By early 2024, others in the reproductive rights space were seeing the effectiveness of our messaging. We organized coalitions and online joint actions to advocate for the national Right to Contraception Act, a bill to enshrine the right to birth control in federal law. Supporters sent more than 25,000 letters to congressional representatives through our joint action. Republican lawmakers defeated the bill, but we forced them to go on the record, revealing how out of step they were with the 90% of Americans who support birth control rights.
From #DitchThePill to “Pass This Bill”
Before Trilogy stepped in, misinformation about IUDs and the pill dominated conversations about birth control online. If a young woman searched for information about birth control on TikTok, most of the results included the hashtag #DitchThePill. Now, thanks to our social search-optimized program, when target demographics search for “birth control,” “contraception,” “fertility,” “IVF,” and similar terms, factual content from our campaign appears in the results.

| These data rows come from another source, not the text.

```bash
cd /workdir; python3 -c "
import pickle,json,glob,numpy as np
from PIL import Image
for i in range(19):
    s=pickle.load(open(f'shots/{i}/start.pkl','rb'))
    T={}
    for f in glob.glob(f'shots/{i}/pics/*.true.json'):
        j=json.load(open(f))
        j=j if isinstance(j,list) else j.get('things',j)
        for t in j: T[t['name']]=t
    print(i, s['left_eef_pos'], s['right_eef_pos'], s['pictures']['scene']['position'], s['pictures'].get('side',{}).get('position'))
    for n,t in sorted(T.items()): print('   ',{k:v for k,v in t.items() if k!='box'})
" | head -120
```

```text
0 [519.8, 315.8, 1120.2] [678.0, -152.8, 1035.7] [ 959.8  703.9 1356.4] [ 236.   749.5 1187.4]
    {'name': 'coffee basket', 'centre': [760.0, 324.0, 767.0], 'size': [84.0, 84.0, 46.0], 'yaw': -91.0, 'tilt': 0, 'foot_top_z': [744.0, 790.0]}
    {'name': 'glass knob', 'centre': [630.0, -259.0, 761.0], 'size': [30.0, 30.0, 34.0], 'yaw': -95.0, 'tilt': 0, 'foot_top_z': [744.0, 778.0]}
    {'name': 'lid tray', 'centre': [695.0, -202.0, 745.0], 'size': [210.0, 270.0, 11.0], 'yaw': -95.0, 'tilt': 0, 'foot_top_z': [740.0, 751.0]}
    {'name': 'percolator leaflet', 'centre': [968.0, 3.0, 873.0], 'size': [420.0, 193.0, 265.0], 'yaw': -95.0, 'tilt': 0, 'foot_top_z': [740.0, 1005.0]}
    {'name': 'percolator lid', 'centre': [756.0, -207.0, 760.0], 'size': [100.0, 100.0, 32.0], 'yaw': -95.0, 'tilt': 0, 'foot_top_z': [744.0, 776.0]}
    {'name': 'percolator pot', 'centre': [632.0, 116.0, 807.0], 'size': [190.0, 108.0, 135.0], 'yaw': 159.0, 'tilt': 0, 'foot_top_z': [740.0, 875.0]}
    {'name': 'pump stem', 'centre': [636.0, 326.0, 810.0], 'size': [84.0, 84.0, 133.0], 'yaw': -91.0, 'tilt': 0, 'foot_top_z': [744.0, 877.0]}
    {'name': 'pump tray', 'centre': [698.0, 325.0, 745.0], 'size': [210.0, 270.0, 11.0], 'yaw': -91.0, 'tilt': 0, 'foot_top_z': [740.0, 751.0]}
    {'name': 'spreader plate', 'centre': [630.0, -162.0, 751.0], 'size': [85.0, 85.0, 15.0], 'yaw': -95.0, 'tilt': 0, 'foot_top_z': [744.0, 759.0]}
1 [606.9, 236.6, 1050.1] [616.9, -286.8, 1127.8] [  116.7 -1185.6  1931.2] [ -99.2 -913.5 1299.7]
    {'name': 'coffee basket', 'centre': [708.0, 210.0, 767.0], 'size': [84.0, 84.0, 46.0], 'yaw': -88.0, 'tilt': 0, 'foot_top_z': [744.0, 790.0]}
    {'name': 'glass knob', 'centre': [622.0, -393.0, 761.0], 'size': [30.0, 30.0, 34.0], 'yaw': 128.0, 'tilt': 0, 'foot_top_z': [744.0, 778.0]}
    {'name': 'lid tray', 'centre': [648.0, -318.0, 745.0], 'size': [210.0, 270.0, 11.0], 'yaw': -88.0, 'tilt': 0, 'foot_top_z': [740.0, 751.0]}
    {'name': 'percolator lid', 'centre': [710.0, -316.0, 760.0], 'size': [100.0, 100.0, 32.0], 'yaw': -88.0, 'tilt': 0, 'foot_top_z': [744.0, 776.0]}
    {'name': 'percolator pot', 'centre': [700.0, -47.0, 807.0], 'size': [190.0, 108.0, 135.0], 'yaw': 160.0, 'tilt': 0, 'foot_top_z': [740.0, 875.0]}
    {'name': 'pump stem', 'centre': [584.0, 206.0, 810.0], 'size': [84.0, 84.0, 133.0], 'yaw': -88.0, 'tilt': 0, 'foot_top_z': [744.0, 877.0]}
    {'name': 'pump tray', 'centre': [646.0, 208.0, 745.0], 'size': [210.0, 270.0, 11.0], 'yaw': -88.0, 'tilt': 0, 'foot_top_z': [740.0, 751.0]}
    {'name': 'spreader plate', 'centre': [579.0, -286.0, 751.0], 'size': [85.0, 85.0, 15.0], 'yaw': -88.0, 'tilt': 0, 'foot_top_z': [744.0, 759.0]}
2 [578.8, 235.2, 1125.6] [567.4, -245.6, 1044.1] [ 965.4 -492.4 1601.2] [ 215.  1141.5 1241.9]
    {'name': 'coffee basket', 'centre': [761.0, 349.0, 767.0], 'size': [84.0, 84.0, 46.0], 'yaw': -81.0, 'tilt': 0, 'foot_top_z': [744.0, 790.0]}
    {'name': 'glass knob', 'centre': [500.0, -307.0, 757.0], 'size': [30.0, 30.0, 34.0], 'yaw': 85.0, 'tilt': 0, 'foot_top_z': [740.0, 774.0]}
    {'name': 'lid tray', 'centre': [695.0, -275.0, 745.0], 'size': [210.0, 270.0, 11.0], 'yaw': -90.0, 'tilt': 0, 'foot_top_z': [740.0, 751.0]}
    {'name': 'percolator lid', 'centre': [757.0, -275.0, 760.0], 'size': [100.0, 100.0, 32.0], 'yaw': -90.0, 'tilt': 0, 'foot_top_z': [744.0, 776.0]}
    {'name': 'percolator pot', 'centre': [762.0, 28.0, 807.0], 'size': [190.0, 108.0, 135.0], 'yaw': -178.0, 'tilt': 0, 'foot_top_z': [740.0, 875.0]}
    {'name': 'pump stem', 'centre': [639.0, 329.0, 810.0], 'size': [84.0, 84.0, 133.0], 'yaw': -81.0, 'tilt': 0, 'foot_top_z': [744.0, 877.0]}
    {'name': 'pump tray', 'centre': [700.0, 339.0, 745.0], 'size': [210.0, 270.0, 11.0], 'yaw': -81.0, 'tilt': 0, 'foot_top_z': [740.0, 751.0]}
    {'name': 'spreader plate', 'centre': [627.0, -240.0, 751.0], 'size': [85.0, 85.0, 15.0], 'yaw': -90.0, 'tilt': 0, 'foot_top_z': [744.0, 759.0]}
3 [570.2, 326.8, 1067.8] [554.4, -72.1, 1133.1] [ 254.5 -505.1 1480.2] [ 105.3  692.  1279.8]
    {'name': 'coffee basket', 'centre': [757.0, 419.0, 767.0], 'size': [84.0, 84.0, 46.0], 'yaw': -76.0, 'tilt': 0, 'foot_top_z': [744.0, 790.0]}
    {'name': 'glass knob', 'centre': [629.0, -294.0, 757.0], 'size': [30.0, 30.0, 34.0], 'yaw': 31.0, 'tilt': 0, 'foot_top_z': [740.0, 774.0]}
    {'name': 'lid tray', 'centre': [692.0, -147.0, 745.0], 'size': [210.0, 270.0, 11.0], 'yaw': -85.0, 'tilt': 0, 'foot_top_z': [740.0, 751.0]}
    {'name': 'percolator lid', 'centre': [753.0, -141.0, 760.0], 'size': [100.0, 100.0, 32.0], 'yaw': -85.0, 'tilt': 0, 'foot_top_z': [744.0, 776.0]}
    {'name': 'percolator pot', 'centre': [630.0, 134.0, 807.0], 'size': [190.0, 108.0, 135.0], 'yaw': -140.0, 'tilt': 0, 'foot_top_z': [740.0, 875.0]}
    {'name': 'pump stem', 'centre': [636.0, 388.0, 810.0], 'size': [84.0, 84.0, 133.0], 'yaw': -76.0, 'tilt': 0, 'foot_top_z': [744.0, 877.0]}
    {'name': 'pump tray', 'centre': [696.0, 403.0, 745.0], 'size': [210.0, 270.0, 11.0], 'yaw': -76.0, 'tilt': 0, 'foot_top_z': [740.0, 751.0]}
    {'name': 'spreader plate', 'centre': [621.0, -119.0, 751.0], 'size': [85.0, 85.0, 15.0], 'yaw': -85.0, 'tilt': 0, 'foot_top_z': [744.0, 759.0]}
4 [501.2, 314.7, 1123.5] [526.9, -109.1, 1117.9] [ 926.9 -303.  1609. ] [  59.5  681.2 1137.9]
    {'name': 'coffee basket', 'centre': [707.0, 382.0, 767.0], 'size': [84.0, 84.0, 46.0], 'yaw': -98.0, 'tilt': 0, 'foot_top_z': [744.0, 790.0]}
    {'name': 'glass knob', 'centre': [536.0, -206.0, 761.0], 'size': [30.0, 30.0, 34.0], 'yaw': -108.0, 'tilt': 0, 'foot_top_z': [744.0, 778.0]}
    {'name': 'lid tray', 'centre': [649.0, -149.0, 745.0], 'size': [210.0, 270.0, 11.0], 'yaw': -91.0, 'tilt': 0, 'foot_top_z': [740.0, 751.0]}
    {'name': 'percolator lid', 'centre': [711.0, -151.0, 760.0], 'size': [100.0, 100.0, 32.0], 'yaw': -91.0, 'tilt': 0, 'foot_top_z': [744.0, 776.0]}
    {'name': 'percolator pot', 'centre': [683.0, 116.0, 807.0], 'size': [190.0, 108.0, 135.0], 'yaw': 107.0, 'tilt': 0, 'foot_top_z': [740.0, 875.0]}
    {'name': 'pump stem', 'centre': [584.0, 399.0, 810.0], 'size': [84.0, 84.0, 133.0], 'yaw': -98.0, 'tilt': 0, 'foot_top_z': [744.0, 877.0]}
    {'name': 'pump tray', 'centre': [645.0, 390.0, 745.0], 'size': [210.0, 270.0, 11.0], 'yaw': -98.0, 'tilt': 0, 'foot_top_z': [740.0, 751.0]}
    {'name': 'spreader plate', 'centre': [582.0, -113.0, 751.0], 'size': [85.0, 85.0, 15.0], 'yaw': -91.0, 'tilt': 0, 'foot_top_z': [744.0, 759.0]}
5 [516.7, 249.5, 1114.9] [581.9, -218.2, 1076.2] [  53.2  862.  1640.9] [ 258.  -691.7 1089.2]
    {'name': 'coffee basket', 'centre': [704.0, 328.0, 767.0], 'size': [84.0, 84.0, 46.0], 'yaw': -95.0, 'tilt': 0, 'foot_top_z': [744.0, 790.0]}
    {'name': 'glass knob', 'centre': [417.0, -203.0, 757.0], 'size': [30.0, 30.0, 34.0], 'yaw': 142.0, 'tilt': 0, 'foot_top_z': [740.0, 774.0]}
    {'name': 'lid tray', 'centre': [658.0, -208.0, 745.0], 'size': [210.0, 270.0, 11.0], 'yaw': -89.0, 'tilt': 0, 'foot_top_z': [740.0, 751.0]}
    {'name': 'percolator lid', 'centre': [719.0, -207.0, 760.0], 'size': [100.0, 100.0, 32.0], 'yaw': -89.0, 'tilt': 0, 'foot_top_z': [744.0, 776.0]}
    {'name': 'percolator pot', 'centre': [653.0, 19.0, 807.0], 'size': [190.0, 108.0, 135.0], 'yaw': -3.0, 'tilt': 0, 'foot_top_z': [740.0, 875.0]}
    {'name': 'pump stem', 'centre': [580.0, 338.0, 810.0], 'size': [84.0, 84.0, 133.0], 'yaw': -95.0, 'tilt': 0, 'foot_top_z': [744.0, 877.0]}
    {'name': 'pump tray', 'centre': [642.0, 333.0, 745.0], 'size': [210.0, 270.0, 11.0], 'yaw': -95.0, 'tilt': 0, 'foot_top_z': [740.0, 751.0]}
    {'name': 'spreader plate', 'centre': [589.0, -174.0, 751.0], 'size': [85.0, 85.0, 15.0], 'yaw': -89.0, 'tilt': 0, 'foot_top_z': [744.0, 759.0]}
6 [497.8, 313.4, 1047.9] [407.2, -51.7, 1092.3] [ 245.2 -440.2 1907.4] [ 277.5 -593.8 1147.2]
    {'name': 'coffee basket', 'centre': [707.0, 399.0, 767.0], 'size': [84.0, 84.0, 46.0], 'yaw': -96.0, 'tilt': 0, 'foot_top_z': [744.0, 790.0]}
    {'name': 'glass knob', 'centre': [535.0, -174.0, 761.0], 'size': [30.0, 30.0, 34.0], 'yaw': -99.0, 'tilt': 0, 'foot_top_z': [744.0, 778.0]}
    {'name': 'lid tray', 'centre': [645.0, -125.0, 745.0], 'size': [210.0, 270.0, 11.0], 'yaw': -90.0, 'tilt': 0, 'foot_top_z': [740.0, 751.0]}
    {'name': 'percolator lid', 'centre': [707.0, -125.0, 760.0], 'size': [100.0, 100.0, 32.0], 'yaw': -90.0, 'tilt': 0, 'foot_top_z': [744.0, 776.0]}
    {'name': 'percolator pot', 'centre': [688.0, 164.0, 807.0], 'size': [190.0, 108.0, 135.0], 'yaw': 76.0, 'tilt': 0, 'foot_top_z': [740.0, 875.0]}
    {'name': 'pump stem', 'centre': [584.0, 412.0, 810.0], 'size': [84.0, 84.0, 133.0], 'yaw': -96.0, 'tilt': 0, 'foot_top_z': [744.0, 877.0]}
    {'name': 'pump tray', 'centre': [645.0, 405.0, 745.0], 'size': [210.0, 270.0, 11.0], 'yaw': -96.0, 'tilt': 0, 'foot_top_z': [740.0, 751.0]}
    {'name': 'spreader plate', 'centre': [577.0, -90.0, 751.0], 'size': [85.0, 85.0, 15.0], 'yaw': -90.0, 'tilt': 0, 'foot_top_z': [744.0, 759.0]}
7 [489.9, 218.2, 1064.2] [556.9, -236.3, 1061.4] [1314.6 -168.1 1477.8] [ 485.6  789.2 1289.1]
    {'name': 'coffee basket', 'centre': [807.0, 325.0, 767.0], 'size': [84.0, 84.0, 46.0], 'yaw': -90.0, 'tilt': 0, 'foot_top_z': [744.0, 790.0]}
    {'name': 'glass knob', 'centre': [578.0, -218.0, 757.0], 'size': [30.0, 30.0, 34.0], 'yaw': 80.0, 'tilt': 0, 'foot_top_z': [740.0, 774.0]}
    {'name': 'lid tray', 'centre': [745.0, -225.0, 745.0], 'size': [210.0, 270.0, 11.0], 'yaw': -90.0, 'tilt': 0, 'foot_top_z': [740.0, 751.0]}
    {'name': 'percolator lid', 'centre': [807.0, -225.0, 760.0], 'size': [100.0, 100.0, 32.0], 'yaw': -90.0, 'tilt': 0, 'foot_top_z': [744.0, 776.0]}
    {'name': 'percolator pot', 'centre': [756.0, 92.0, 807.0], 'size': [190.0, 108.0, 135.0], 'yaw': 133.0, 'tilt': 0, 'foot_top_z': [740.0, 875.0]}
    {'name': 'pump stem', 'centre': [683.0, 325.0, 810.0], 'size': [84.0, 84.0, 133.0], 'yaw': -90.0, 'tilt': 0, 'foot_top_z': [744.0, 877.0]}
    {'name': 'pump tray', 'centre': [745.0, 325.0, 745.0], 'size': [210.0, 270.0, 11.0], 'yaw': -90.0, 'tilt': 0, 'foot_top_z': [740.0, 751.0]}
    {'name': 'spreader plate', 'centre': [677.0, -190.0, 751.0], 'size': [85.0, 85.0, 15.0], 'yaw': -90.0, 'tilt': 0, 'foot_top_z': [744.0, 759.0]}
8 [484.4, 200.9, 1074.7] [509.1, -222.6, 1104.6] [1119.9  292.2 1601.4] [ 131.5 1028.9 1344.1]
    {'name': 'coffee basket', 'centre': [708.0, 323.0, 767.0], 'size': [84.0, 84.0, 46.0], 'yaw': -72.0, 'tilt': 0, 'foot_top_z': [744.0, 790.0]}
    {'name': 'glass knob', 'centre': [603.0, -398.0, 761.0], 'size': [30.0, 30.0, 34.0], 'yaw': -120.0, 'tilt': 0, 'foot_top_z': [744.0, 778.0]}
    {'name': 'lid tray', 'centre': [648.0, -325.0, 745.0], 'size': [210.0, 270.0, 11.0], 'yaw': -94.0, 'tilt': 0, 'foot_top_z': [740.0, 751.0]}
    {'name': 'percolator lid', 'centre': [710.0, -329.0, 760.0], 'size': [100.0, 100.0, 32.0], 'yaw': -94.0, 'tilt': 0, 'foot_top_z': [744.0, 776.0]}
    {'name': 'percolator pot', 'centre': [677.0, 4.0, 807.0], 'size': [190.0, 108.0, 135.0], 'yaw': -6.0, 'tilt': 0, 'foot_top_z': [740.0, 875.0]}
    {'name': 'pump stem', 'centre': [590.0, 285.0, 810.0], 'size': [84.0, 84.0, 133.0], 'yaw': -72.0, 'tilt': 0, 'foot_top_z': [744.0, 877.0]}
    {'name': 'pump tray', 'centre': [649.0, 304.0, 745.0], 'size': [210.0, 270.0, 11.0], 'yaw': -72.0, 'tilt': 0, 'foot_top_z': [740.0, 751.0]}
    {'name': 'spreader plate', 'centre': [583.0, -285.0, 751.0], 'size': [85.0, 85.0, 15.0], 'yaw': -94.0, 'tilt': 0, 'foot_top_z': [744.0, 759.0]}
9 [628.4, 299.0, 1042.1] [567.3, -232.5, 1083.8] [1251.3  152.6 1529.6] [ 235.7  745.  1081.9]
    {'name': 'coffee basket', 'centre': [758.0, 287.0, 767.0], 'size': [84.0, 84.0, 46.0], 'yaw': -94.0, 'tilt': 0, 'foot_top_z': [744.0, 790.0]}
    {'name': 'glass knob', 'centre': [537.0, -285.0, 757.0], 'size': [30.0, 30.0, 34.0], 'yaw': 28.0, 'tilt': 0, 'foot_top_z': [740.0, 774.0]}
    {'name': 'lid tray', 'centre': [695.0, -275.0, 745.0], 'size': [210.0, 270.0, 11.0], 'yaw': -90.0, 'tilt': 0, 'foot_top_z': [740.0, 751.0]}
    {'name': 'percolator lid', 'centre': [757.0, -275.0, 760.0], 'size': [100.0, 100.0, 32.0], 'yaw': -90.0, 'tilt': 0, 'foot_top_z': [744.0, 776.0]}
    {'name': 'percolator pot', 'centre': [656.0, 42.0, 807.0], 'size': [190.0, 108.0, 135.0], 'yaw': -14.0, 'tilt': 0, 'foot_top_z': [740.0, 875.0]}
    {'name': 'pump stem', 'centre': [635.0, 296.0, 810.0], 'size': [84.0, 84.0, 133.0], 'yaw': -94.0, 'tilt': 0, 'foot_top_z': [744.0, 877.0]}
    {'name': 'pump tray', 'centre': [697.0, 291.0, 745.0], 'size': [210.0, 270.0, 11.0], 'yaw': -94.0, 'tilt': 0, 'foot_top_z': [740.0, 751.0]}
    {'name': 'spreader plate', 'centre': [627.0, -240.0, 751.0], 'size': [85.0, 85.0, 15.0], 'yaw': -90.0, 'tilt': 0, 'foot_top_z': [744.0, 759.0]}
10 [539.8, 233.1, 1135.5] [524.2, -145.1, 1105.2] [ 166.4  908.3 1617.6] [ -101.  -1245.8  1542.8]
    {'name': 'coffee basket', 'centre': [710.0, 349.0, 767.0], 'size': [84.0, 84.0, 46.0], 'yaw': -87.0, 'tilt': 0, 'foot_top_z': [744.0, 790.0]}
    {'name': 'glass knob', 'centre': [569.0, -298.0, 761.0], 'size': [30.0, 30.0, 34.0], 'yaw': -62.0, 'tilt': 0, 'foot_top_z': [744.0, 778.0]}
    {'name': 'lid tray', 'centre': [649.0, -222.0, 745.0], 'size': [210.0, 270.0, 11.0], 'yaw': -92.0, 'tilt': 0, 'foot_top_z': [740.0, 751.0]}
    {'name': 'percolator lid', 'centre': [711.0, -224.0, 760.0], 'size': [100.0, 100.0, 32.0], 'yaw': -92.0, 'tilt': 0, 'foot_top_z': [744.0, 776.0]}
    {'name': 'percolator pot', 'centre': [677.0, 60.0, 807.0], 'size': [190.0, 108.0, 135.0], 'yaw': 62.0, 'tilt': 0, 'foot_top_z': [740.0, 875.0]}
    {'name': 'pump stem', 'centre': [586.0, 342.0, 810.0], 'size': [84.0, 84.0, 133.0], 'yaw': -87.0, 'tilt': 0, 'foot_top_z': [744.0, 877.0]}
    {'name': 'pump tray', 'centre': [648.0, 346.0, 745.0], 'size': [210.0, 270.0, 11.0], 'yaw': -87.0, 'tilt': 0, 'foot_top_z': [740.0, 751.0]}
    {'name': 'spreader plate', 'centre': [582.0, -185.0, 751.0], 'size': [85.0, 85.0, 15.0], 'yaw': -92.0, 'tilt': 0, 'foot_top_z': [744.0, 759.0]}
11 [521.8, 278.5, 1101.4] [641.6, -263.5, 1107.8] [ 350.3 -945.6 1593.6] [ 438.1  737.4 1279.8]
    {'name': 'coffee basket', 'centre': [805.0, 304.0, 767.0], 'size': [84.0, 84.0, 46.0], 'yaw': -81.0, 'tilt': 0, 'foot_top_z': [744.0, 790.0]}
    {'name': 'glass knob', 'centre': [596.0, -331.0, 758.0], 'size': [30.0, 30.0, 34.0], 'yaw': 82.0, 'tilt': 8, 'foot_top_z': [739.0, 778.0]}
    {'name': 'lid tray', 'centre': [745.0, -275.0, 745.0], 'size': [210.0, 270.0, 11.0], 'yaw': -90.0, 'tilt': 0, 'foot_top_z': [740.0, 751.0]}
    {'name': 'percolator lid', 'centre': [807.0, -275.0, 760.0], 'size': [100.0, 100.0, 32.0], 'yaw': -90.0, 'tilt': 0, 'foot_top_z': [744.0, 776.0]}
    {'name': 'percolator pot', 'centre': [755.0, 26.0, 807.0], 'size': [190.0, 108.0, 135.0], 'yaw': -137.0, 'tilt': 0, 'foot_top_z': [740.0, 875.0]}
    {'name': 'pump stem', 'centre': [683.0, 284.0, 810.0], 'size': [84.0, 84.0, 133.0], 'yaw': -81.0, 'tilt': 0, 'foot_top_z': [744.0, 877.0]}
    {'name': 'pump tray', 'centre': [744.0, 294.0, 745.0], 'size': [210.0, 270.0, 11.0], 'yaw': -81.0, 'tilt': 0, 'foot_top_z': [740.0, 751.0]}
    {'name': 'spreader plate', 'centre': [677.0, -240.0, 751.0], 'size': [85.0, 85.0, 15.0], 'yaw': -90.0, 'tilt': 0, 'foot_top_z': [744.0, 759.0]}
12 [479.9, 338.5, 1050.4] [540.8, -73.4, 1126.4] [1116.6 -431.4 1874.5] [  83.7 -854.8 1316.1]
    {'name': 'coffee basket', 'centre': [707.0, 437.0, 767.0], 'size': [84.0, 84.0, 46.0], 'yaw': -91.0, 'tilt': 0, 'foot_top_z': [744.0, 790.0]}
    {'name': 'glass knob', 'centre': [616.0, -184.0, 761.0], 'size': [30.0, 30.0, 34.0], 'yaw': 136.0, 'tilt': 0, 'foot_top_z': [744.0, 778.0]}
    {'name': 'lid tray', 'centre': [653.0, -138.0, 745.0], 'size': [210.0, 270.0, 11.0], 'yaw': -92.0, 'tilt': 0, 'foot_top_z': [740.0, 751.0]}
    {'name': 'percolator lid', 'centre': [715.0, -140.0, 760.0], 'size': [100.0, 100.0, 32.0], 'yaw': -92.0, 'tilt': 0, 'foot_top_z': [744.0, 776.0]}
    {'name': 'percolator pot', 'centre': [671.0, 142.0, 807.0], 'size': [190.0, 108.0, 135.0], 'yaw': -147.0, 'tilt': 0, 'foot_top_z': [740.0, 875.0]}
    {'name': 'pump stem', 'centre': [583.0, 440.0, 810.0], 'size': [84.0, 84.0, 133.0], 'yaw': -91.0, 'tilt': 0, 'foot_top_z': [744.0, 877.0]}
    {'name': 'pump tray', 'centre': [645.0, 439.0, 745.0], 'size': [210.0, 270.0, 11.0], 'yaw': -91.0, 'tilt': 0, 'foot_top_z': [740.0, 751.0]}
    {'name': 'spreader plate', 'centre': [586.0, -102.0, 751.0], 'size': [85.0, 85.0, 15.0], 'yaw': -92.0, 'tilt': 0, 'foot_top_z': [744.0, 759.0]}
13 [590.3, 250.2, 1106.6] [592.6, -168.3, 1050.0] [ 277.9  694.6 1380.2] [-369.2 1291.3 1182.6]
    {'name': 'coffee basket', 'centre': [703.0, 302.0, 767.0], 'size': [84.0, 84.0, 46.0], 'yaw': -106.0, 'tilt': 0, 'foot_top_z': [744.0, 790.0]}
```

Our work put a spotlight on birth control rights as a political issue, too. In 2022, when 195 House Republicans voted against the Right to Contraception Act, virtually no one talked about it. By 2024, our creator campaigns, paid ads, joint actions, and texting campaigns had raised awareness that birth control really was under threat. It became a major issue in 2024 political campaigns, especially after Republicans blocked the Right to Contraception Act in the Senate.Birth control rights are still not protected in federal law. But thanks to our work, awareness of the issue has never been higher. If elected officials keep attacking our right to basic birth control, Americans are ready to hold them accountable.